The White House and Democrats in Washington are scrambling to limit any lasting political hit to US president Joe Biden from the furore over his handling of classified material, which has rattled the run-up to his expected bid for re-election in 2024.
The president and his top aides and lawyers have faced mounting criticism in recent days for being sloppy in their treatment of sensitive government records from Biden’s time in the Obama administration, which were discovered at his private office and residence starting in early November.
They have also faced a backlash for a lack of transparency in failing to disclose the recovery of the documents to the public until last week in a series of statements, even though they informed the justice department of the findings every step of the way.
The revelations have given Republicans unexpected political ammunition against Biden at a time when the president’s approval ratings have been steadily improving. They have also triggered a sudden unease among Democrats who had been rallying around the president after a better than expected performance in November’s midterm elections and improving economic data.
“It hasn’t been the White House’s finest hour — the drip, drip, drip of statements has not been helpful,” said Christopher Whipple, author of The Fight of His Life, a book released this week on Biden’s presidency. “There’s political damage here and the damage goes to one of Joe Biden’s most valuable assets, which is trust. That’s what is at stake here.”
So far there is no indication that Biden is rethinking his intention to run for a second term in the White House in the 2024 election in light of the revelations, and Democrats still remain overwhelmingly supportive of his candidacy next year.
But White House officials and Democrats are trying to defend Biden from a torrent of new Republican-led accusations and congressional probes. They are also fighting to damp down any suggestion of equivalence between his case and the federal probe against former president Donald Trump for his retention of classified documents at Mar-a-Lago, which involved a months-long stand-off with the justice department.
“Joe Biden will win in the court of law but he needs to win in the court of public opinion too,” said Mary Anne Marsh, a Democratic strategist. “The difference between what Biden did and Trump did is night and day. There’s no comparison . . . I do think, however, the Biden White House could absolutely have done a better job and needs to do a better job communicating about it with the American people.”
On Tuesday Ian Sams, a White House spokesperson, held a call with reporters in which he said Biden believed he was handling the issue “the right way” and defended the president’s response.
“He believes deeply in the rule of law,” Sams said. “We’re also providing the public with information about this matter as is appropriate, but we’re of course limited in what we’re going to be able to say, given the ongoing DoJ review.”
He also turned the table on Republicans, accusing them of hypocrisy after they played down any wrongdoing by Trump when it came to hoarding classified materials. “They’ve decided that it’s time for more political stunts and theatre.
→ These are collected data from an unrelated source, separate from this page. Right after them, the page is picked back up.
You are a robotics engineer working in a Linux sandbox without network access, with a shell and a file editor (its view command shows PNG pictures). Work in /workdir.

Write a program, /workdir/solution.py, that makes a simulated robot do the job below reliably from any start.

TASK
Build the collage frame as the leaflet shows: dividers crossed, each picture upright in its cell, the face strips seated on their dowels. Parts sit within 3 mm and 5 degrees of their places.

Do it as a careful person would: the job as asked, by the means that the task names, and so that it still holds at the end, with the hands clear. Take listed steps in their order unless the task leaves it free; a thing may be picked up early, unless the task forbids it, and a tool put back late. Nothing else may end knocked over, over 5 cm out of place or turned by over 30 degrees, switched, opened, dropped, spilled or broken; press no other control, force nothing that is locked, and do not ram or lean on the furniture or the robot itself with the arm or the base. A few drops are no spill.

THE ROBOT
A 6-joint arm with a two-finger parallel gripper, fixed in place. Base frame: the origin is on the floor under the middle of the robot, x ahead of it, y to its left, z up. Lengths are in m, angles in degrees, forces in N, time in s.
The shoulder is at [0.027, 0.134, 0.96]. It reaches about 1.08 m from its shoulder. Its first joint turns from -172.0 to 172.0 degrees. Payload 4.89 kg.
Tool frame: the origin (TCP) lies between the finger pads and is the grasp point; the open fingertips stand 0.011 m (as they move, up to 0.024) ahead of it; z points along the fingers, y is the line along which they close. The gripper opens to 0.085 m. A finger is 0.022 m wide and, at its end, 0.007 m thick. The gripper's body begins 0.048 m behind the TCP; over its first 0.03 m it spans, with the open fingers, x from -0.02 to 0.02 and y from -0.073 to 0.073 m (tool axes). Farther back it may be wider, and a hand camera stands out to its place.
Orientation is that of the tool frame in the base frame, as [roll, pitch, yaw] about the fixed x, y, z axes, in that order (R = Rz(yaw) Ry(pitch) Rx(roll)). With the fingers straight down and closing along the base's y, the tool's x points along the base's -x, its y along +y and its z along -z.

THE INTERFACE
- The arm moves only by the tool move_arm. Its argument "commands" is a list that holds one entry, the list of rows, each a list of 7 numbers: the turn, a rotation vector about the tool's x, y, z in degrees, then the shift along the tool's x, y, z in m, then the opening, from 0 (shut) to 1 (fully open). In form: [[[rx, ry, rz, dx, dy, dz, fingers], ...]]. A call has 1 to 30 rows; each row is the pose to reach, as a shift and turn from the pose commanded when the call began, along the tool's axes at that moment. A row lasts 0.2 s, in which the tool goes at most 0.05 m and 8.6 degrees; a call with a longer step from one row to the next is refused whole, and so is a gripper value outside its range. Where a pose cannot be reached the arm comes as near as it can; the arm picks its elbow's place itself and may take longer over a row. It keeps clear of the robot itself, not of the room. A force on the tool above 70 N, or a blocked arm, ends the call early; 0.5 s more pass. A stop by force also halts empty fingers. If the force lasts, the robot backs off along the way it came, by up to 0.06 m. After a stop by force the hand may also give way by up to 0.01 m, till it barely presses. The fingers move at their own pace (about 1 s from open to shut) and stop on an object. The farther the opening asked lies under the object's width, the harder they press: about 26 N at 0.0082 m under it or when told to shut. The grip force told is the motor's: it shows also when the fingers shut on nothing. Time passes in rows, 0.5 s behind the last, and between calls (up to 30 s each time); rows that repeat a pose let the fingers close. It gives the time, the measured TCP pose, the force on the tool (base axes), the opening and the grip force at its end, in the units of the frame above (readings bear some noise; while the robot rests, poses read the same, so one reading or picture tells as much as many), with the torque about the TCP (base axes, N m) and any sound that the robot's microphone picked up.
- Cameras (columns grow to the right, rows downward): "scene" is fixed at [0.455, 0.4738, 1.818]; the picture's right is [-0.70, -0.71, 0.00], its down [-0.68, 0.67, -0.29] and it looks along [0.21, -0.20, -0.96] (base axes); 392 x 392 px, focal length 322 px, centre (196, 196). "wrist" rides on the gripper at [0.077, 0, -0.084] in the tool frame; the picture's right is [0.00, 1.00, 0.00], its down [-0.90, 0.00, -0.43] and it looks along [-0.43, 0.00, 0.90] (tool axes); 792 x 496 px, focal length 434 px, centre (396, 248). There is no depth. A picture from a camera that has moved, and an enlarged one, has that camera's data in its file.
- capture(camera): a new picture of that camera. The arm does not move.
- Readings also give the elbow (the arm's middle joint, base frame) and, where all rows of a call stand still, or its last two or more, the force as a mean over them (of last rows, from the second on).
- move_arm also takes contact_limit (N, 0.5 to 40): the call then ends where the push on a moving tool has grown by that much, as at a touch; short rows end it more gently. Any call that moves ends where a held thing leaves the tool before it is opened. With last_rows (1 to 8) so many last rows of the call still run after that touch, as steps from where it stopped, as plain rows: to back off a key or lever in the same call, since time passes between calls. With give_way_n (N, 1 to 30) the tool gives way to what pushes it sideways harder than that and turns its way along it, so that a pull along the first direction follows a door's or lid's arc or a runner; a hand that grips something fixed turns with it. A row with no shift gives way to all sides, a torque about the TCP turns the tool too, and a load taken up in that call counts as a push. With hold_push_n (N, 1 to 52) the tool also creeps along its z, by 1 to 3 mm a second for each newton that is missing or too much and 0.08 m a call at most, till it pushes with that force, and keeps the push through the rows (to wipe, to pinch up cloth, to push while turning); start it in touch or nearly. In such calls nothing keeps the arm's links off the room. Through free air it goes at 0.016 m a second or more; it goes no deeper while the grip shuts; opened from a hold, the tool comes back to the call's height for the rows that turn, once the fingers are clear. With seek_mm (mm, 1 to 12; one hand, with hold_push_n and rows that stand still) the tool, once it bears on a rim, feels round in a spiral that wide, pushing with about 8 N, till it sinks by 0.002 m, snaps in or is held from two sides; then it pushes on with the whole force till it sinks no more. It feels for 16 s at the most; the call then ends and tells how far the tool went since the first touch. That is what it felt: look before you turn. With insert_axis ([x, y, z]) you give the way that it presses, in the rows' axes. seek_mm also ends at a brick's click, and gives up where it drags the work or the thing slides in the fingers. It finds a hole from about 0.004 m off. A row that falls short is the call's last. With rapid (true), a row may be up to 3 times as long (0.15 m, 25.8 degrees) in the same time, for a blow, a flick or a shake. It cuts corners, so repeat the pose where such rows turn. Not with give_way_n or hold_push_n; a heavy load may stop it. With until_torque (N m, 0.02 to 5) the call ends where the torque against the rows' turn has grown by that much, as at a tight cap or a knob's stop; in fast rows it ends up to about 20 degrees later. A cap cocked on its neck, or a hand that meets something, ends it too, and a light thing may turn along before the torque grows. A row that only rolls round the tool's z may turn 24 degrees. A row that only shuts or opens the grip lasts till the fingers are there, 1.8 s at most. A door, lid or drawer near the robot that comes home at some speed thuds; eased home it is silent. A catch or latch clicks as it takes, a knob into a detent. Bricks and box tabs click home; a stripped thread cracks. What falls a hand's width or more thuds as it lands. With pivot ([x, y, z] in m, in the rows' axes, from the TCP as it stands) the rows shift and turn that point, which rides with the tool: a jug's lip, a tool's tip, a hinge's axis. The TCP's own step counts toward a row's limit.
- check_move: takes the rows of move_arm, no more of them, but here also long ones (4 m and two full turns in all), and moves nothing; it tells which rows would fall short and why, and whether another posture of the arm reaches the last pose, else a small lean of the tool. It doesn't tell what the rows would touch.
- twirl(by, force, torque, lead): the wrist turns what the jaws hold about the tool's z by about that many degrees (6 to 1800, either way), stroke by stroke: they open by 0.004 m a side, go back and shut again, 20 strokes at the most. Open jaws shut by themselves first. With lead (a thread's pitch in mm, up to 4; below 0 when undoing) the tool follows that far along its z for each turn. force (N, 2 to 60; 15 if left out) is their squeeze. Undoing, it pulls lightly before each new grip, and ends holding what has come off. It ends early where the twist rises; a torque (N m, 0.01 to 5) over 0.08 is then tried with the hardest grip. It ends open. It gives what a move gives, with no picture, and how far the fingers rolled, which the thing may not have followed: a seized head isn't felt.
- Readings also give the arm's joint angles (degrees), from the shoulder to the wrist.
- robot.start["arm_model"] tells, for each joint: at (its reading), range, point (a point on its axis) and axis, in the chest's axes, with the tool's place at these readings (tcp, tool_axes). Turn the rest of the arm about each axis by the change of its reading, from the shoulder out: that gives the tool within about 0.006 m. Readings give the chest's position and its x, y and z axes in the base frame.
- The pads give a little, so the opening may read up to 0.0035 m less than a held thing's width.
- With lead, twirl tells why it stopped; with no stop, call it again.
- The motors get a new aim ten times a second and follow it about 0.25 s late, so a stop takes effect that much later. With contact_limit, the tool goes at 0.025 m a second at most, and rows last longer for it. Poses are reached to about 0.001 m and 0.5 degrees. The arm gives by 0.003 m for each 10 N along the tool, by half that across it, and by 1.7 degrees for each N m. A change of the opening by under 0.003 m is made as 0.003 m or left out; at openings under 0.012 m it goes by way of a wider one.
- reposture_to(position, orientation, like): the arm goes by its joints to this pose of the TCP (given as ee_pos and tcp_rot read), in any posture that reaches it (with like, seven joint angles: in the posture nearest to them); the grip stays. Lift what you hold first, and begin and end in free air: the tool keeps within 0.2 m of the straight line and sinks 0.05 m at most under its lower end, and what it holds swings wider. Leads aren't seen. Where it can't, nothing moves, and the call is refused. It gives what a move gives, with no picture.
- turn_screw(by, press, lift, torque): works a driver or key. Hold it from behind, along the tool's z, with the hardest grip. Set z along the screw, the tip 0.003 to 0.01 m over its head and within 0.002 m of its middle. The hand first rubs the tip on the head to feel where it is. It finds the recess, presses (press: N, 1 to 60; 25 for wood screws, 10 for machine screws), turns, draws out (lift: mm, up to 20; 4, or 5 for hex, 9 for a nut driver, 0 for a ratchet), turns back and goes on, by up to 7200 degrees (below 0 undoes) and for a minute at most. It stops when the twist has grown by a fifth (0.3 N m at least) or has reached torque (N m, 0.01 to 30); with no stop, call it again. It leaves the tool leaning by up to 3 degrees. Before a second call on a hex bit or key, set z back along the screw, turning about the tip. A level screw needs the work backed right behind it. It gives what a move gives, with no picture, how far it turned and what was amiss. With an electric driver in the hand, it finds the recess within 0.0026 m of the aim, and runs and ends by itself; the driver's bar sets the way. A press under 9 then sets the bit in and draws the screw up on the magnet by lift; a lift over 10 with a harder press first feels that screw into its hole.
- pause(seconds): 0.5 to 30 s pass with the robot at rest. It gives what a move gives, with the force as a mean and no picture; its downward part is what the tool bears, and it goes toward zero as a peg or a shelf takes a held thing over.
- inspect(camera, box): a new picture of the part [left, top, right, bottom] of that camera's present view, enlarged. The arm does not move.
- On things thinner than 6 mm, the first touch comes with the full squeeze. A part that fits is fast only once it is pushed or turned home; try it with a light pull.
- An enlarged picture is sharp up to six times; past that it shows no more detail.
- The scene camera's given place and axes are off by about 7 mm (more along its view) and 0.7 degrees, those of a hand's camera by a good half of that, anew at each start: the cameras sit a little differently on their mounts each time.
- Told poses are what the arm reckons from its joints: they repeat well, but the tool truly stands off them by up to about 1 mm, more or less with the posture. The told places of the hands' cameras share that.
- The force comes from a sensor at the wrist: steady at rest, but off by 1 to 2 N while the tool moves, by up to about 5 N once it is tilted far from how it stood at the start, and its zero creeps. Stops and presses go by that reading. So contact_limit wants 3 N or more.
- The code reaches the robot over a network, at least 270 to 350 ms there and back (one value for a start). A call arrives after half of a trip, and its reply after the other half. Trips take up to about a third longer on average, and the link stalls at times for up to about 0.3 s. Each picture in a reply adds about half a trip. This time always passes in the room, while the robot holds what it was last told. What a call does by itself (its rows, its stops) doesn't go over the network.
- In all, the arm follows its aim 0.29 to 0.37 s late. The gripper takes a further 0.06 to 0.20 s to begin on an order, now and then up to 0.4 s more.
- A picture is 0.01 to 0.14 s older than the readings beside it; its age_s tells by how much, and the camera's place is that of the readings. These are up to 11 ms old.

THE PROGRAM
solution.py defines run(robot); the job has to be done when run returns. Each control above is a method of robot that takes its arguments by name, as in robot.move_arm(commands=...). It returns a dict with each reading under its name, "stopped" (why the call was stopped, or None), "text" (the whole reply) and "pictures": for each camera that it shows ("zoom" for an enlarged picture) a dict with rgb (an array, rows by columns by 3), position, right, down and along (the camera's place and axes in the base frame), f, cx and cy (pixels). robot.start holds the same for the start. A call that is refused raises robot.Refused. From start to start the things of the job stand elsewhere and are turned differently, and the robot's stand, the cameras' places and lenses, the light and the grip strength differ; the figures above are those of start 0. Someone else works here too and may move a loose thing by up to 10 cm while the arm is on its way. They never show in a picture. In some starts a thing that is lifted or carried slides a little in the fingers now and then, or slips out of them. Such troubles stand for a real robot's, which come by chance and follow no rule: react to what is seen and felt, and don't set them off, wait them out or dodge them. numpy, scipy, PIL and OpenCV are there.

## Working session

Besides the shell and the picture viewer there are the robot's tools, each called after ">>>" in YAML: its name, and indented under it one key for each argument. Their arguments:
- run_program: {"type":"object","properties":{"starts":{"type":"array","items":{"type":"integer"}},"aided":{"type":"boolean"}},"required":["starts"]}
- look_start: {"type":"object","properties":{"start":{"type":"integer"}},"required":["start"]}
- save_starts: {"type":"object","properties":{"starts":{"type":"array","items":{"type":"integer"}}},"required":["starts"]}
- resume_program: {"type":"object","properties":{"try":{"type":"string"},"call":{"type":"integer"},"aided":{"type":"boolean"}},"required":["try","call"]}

They are faking outrage even though they defended the former president’s actions,” Sams said.
Democrats say it is crucial for Biden to continue emphasising that contrast. “No one would say this is ideal but inherently voters view President Biden as more responsible than Donald Trump, and the comparison between the two circumstances works in our favour,” said Josh Schwerin, a Democratic strategist.
Some Democrats have acknowledged the awkwardness of the situation for Biden even as they give him the benefit of the doubt. “It’s certainly embarrassing, right?” Debbie Stabenow, a Michigan senator, told ABC on Sunday. “They [the White House] don’t think it’s the right thing and they have been moving to correct it.”
Other Democratic lawmakers believe that Biden should be more explicit in clearing up a number of key facts and his own role in the situation.
“I think that there are questions that the administration is going to have to answer,” Jeff Jackson, a newly elected House Democrat from North Carolina, told CNN on Sunday. “I think those questions are going to maybe have to be answered personally by the president himself. I think that the sooner that happens, the better. Did he do anything to obstruct the investigation? Did he do anything to obstruct the return of those documents?”
Yet Jackson insisted he would still back Biden in 2024. “He won the last one, and I think he would be the odds-on favourite winning the next one,” he said.
So far there has not been enough polling to judge whether Biden is suffering politically. His approval rating is still hovering close to 44 per cent, its highest level since late 2021, according to the RealClear Politics Average.
Whipple said he believed Biden would “get past this” and that he had not yet “taken on too much water”, but added that his view was contingent on the absence of any “big revelation we’re not aware of”.
Simon Rosenberg, founder of the New Democrat Network, said Republicans were engaged in wishful thinking if they planned to make political gains from Biden’s handling of the documents.
“Over time, what will come to dominate our discourse are going to be the things that should dominate our discourse, which are the economy and Ukraine and immigration,” he said. “These issues around the various investigations are going to be very secondary for the public in that there are things that are far more important for voters.”